He soon became well known for his expertise in explosives, even called on to help with crime investigations or to testify at trials. And he soon gathered a following of other dreamers and what we would now call “geeks” around him who continued to experiment and try new ideas for rocket designs and various fuels. He eventually became a one of three men invited to join the California Institute of Technology's rocket research group, which they later named the “Jet Propulsion Laboratory” because rockets were still looked on by most as just toys. He later received a grant from a wealthy donor to fund more serious experiments. As news came of Germany’s experiments with rocketry surfaced, and then America’s war preparations, he formed a company and was able to convince the military that rockets could even assist aircraft in short takeoffs. They had demonstrated their effectiveness with several types of planes by 1939. Soon after that, his group launched the first airplane flight that was powered only by rockets and by 1944 were supplying the military with 20,000 per month. With the end of the war, the military began to lose interest and planes were becoming more powerful. Eventually General Tire and Rubber took a controlling interest in his company and later Parsons was convinced to sell his stock for a pittance, partly because it was feared that his religious interests would become a problem for the company.
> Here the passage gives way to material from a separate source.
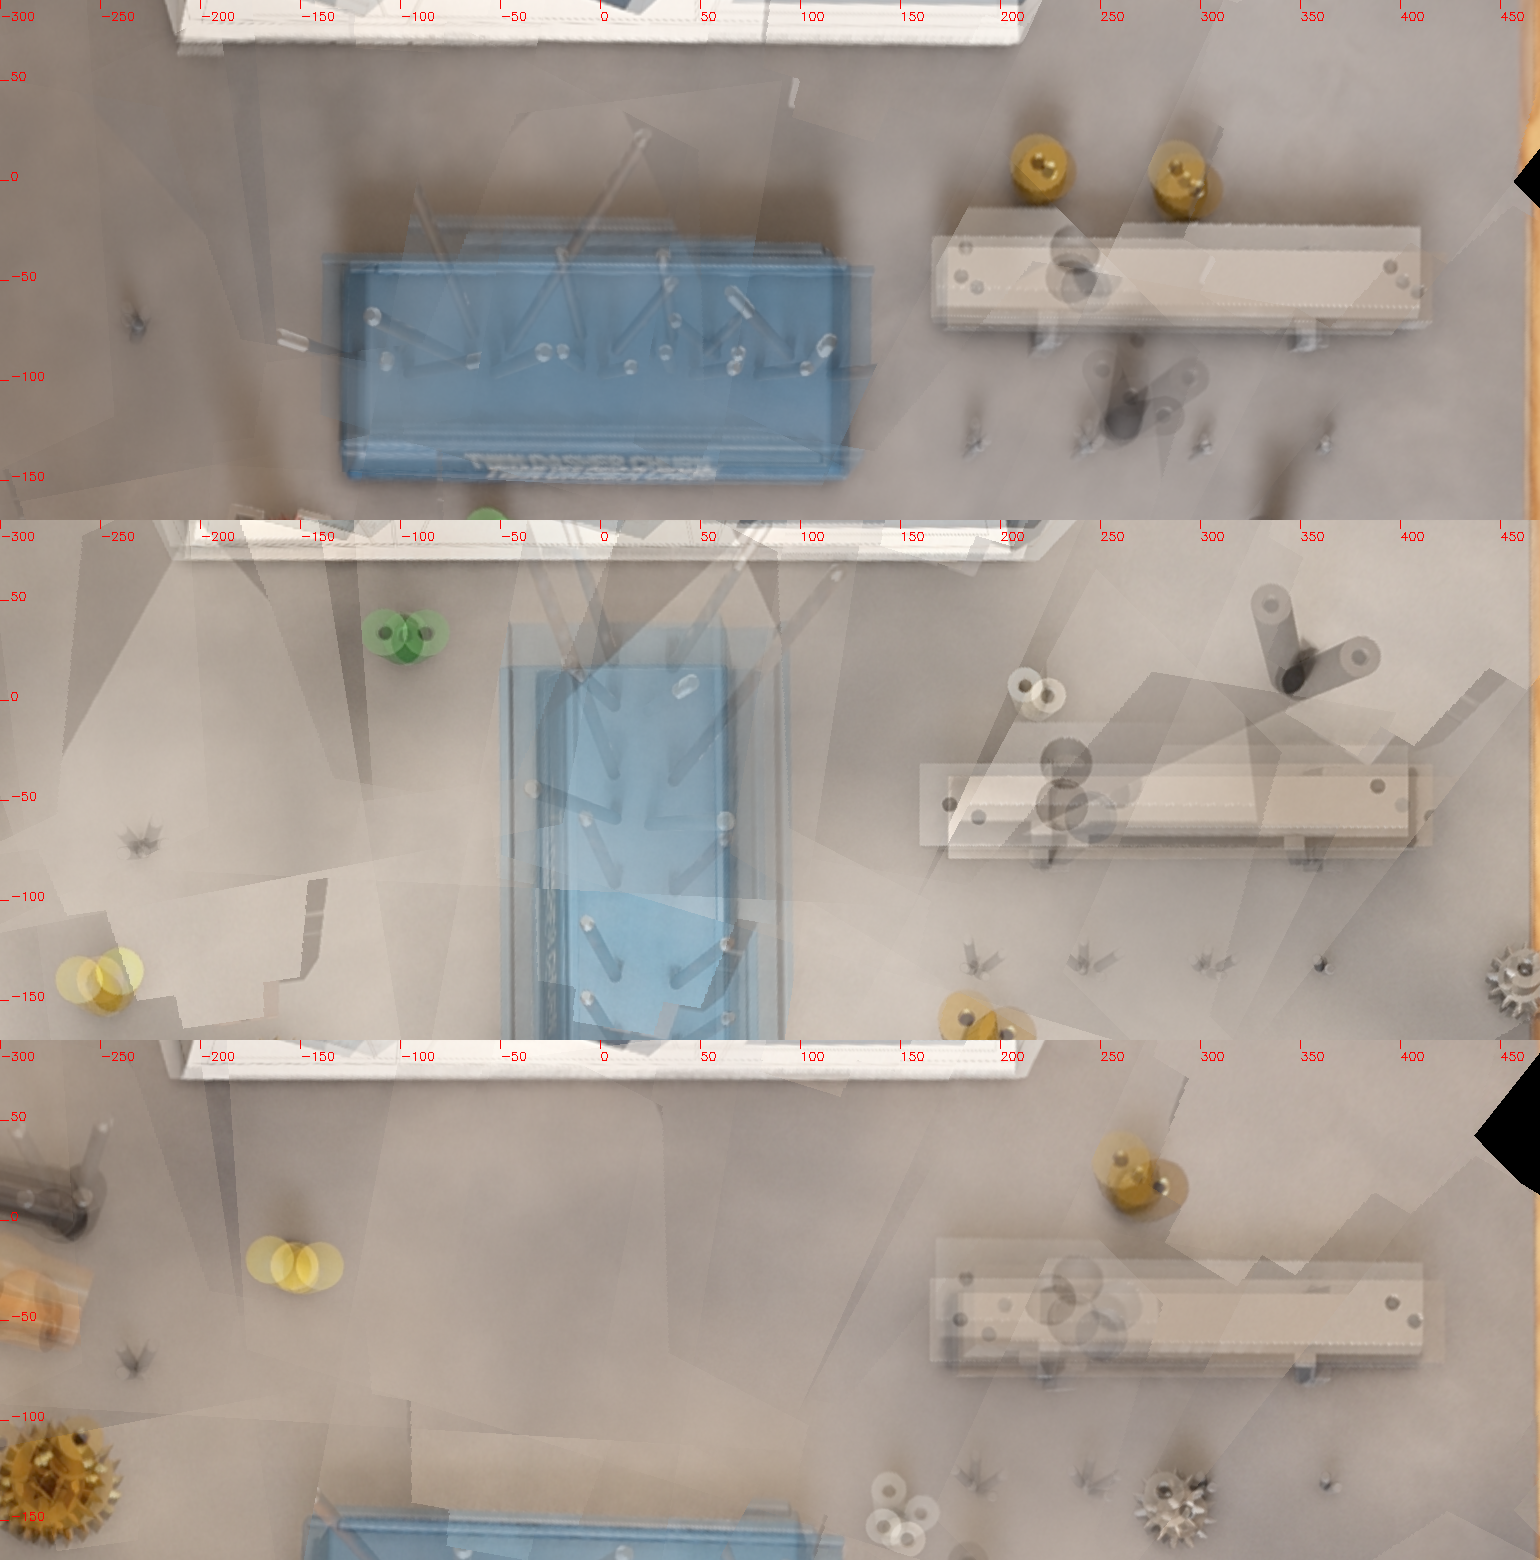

During all of this, Parsons, like many other early scientists, had become very interested in magic and in the occult. He joined a religious group, the Thelemas, that promoted free love, alcohol and drugs, and midnight magic rituals. One of those who became involved in his group was L. Ron Hubbard. His relationship with Hubbard ends with Hubbard leaving the country with Parson’s “wife” Sara and most of his life savings. Hubbard later went on to mix some of the rituals, the ideas, and the “science” into a new “religion” which he called Scientology. After leaving his company, he did various other work in rocketry and missiles but was accused of being a subversive because of his involvement in occultic practices and was stripped of his security clearance. He eventually got it back and got a job with Hughes Aircraft and then was offered a job by the new nation of Israel which was trying to develop a rocket program. When he was working on some technical reports for Israel, he was accused of espionage and his security clearance was removed again. He never worked in rocketry again.
When he died, the police report stated that it was an accident. He was know to have sweaty hands and he was mixing some explosives in a coffee can and it was likely that it slipped from his hand. Some said that it was an execution by someone in the government or maybe from Hughes for possibly taking company secrets to give to Israel Others said, however, that he was depressed and that it was suicide, though Pendle thinks that is very unlikely since he and his wife were leaving that day for a vacation and he was rushing to finish up a batch of explosives for a client before they could leave. When you think of space and rockets, there are a lot of names that pop up but his is not one of them, at least not in popular culture. He was mostly forgotten. But his hand is behind so much of today’s aerospace industry. He believed in rocket and jeg propulsion when those ideas were considered wild fiction suitable for only those who didn’t understand science. He invented the solid fuel that is still used in many rockets and missiles today. He was self-taught, never having even graduated from college, much less having any advanced degree. And he kept at it even when no one else believed. And he had good company. Interestingly, among Wernher von Braun’s papers, it was discovered that he long had a subscription to the American magazine Astounding Science Fiction and even when the US and Germany went to war, he kept that subscription using a mail drop in neutral Sweden. Both of them got many of their ideas and inspiration from the stories and the drawings from that magazine.
Pendle describes Parsons with care and without judgment. He paints the portrait as he saw it, realistic, with flaws amidst beauty. His portrayal shows the oft seen fine line between genius and madness. He takes little effort to explain how it all fit together other than what seems obvious from what you can see.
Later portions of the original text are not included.